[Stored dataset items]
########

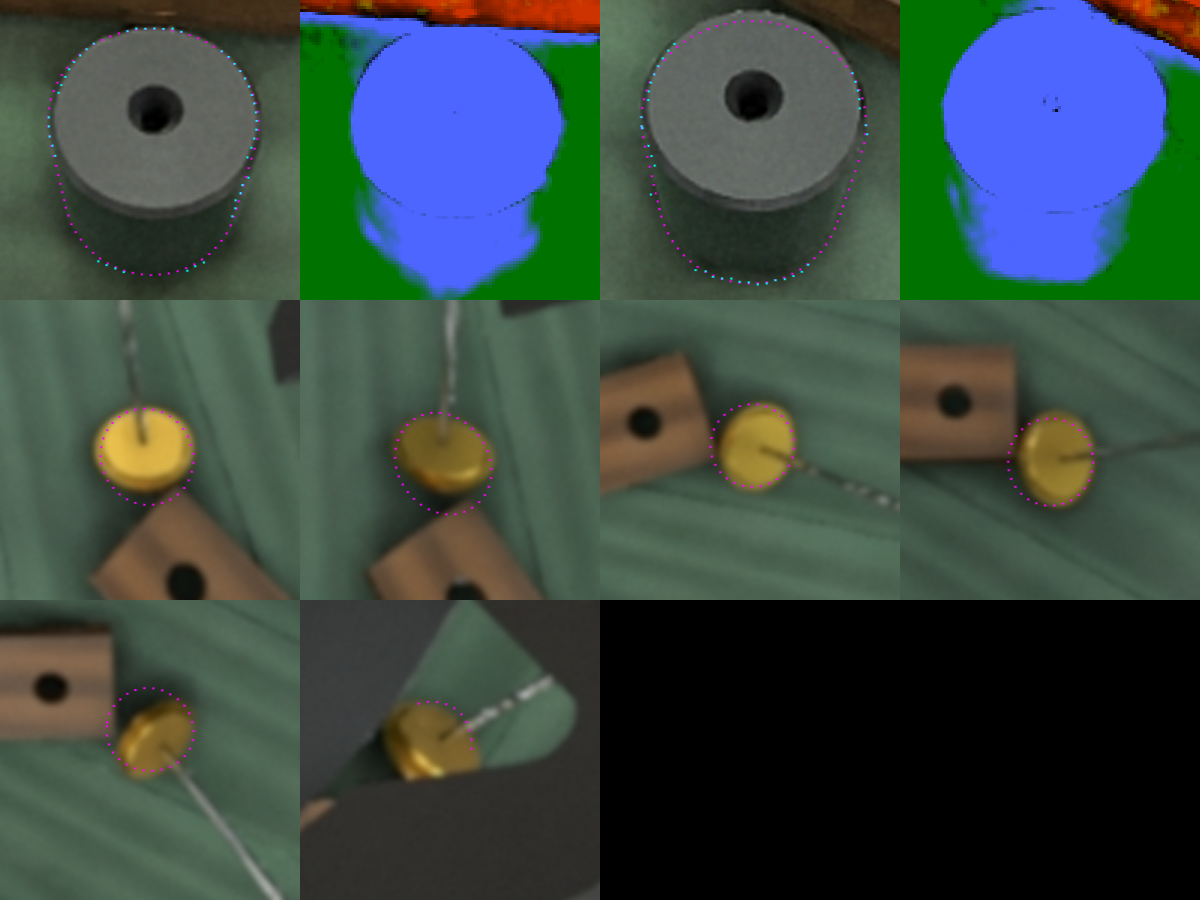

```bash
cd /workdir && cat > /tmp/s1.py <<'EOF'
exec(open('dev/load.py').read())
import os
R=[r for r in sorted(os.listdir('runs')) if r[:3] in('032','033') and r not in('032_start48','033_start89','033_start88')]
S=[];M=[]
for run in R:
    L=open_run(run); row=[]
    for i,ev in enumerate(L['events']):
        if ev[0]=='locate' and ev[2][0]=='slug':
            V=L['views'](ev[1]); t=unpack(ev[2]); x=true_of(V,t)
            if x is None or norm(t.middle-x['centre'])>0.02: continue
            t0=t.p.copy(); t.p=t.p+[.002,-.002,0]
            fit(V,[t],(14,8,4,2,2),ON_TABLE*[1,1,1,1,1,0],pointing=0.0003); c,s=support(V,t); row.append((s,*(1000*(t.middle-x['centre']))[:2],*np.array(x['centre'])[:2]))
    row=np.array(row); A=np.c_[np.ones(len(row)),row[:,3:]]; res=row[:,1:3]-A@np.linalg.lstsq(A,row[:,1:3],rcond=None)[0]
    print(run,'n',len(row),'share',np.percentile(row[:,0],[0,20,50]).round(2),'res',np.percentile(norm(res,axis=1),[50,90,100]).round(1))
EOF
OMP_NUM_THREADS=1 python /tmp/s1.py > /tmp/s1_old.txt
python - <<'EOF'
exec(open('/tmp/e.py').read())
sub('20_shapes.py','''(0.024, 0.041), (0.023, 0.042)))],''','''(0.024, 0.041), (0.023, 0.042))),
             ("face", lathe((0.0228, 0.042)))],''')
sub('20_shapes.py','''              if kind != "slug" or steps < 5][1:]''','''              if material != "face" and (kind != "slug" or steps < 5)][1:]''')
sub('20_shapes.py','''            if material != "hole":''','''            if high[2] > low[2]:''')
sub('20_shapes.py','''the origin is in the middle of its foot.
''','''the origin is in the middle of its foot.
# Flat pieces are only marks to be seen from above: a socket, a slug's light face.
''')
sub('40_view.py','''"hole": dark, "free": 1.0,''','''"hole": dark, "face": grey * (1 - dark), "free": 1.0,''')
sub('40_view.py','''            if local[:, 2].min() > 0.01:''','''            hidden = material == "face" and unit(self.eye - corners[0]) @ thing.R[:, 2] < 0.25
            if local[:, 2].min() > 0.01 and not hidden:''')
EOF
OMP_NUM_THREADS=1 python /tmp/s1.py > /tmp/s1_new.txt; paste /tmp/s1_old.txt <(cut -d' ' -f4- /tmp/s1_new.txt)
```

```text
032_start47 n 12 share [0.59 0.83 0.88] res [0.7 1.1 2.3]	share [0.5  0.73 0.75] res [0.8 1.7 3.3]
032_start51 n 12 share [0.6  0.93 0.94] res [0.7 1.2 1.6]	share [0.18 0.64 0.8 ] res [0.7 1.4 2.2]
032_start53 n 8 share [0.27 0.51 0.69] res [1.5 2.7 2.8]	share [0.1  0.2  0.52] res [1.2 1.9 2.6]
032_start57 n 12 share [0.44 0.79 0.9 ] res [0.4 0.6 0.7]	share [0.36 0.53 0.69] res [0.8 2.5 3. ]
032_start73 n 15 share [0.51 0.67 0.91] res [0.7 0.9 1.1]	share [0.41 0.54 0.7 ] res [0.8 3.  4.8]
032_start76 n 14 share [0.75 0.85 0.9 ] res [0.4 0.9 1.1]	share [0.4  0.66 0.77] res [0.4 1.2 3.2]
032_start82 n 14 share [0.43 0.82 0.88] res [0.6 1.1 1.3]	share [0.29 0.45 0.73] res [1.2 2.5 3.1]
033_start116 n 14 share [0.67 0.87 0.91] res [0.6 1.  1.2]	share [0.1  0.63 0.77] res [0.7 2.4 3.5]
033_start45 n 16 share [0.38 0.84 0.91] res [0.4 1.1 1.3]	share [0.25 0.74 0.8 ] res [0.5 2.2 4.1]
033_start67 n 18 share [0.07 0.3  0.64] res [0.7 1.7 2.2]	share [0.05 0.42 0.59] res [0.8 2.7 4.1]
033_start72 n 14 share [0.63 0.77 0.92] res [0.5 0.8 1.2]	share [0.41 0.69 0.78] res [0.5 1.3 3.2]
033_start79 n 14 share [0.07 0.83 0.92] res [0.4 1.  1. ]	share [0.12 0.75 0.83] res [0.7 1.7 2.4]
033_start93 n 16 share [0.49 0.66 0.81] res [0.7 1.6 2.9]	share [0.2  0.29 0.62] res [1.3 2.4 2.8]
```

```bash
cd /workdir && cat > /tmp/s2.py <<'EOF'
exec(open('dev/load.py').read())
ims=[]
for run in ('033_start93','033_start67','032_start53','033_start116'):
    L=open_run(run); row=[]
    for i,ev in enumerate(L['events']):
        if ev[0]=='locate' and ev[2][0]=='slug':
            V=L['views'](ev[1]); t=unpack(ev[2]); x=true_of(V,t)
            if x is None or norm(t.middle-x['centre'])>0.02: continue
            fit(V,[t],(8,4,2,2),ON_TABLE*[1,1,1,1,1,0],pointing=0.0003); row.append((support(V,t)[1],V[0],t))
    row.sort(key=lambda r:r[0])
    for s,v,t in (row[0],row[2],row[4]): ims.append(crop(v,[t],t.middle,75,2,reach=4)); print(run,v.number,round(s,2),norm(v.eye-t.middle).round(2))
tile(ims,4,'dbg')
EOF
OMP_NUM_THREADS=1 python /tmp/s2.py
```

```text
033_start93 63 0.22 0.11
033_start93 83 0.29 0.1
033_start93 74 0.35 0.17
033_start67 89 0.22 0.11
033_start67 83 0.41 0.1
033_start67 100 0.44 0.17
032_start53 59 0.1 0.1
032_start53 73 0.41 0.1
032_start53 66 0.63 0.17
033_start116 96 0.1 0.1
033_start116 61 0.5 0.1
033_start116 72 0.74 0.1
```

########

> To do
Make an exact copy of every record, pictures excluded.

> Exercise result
```bash
cd /workdir && cat > /tmp/s1.py <<'EOF'
exec(open('dev/load.py').read())
import os
R=[r for r in sorted(os.listdir('runs')) if r[:3] in('032','033') and r not in('032_start48','033_start89','033_start88')]
S=[];M=[]
for run in R:
    L=open_run(run); row=[]
    for i,ev in enumerate(L['events']):
        if ev[0]=='locate' and ev[2][0]=='slug':
            V=L['views'](ev[1]); t=unpack(ev[2]); x=true_of(V,t)
            if x is None or norm(t.middle-x['centre'])>0.02: continue
            t0=t.p.copy(); t.p=t.p+[.002,-.002,0]
            fit(V,[t],(14,8,4,2,2),ON_TABLE*[1,1,1,1,1,0],pointing=0.0003); c,s=support(V,t); row.append((s,*(1000*(t.middle-x['centre']))[:2],*np.array(x['centre'])[:2]))
    row=np.array(row); A=np.c_[np.ones(len(row)),row[:,3:]]; res=row[:,1:3]-A@np.linalg.lstsq(A,row[:,1:3],rcond=None)[0]
    print(run,'n',len(row),'share',np.percentile(row[:,0],[0,20,50]).round(2),'res',np.percentile(norm(res,axis=1),[50,90,100]).round(1))
EOF
OMP_NUM_THREADS=1 python /tmp/s1.py > /tmp/s1_old.txt
python - <<'EOF'
exec(open('/tmp/e.py').read())
sub('20_shapes.py','''(0.024, 0.041), (0.023, 0.042)))],''','''(0.024, 0.041), (0.023, 0.042))),
             ("face", lathe((0.0228, 0.042)))],''')
sub('20_shapes.py','''              if kind != "slug" or steps < 5][1:]''','''              if material != "face" and (kind != "slug" or steps < 5)][1:]''')
sub('20_shapes.py','''            if material != "hole":''','''            if high[2] > low[2]:''')
sub('20_shapes.py','''the origin is in the middle of its foot.
''','''the origin is in the middle of its foot.
# Flat pieces are only marks to be seen from above: a socket, a slug's light face.
''')
sub('40_view.py','''"hole": dark, "free": 1.0,''','''"hole": dark, "face": grey * (1 - dark), "free": 1.0,''')
sub('40_view.py','''            if local[:, 2].min() > 0.01:''','''            hidden = material == "face" and unit(self.eye - corners[0]) @ thing.R[:, 2] < 0.25
            if local[:, 2].min() > 0.01 and not hidden:''')
EOF
OMP_NUM_THREADS=1 python /tmp/s1.py > /tmp/s1_new.txt; paste /tmp/s1_old.txt <(cut -d' ' -f4- /tmp/s1_new.txt)
```

```text
032_start47 n 12 share [0.59 0.83 0.88] res [0.7 1.1 2.3]	share [0.5  0.73 0.75] res [0.8 1.7 3.3]
032_start51 n 12 share [0.6  0.93 0.94] res [0.7 1.2 1.6]	share [0.18 0.64 0.8 ] res [0.7 1.4 2.2]
032_start53 n 8 share [0.27 0.51 0.69] res [1.5 2.7 2.8]	share [0.1  0.2  0.52] res [1.2 1.9 2.6]
032_start57 n 12 share [0.44 0.79 0.9 ] res [0.4 0.6 0.7]	share [0.36 0.53 0.69] res [0.8 2.5 3. ]
032_start73 n 15 share [0.51 0.67 0.91] res [0.7 0.9 1.1]	share [0.41 0.54 0.7 ] res [0.8 3.  4.8]
032_start76 n 14 share [0.75 0.85 0.9 ] res [0.4 0.9 1.1]	share [0.4  0.66 0.77] res [0.4 1.2 3.2]
032_start82 n 14 share [0.43 0.82 0.88] res [0.6 1.1 1.3]	share [0.29 0.45 0.73] res [1.2 2.5 3.1]
033_start116 n 14 share [0.67 0.87 0.91] res [0.6 1.  1.2]	share [0.1  0.63 0.77] res [0.7 2.4 3.5]
033_start45 n 16 share [0.38 0.84 0.91] res [0.4 1.1 1.3]	share [0.25 0.74 0.8 ] res [0.5 2.2 4.1]
033_start67 n 18 share [0.07 0.3  0.64] res [0.7 1.7 2.2]	share [0.05 0.42 0.59] res [0.8 2.7 4.1]
033_start72 n 14 share [0.63 0.77 0.92] res [0.5 0.8 1.2]	share [0.41 0.69 0.78] res [0.5 1.3 3.2]
033_start79 n 14 share [0.07 0.83 0.92] res [0.4 1.  1. ]	share [0.12 0.75 0.83] res [0.7 1.7 2.4]
033_start93 n 16 share [0.49 0.66 0.81] res [0.7 1.6 2.9]	share [0.2  0.29 0.62] res [1.3 2.4 2.8]
```

```bash
cd /workdir && cat > /tmp/s2.py <<'EOF'
exec(open('dev/load.py').read())
ims=[]
for run in ('033_start93','033_start67','032_start53','033_start116'):
    L=open_run(run); row=[]
    for i,ev in enumerate(L['events']):
        if ev[0]=='locate' and ev[2][0]=='slug':
            V=L['views'](ev[1]); t=unpack(ev[2]); x=true_of(V,t)
            if x is None or norm(t.middle-x['centre'])>0.02: continue
            fit(V,[t],(8,4,2,2),ON_TABLE*[1,1,1,1,1,0],pointing=0.0003); row.append((support(V,t)[1],V[0],t))
    row.sort(key=lambda r:r[0])
    for s,v,t in (row[0],row[2],row[4]): ims.append(crop(v,[t],t.middle,75,2,reach=4)); print(run,v.number,round(s,2),norm(v.eye-t.middle).round(2))
tile(ims,4,'dbg')
EOF
OMP_NUM_THREADS=1 python /tmp/s2.py
```

```text
033_start93 63 0.22 0.11
033_start93 83 0.29 0.1
033_start93 74 0.35 0.17
033_start67 89 0.22 0.11
033_start67 83 0.41 0.1
033_start67 100 0.44 0.17
032_start53 59 0.1 0.1
032_start53 73 0.41 0.1
032_start53 66 0.63 0.17
033_start116 96 0.1 0.1
033_start116 61 0.5 0.1
033_start116 72 0.74 0.1
```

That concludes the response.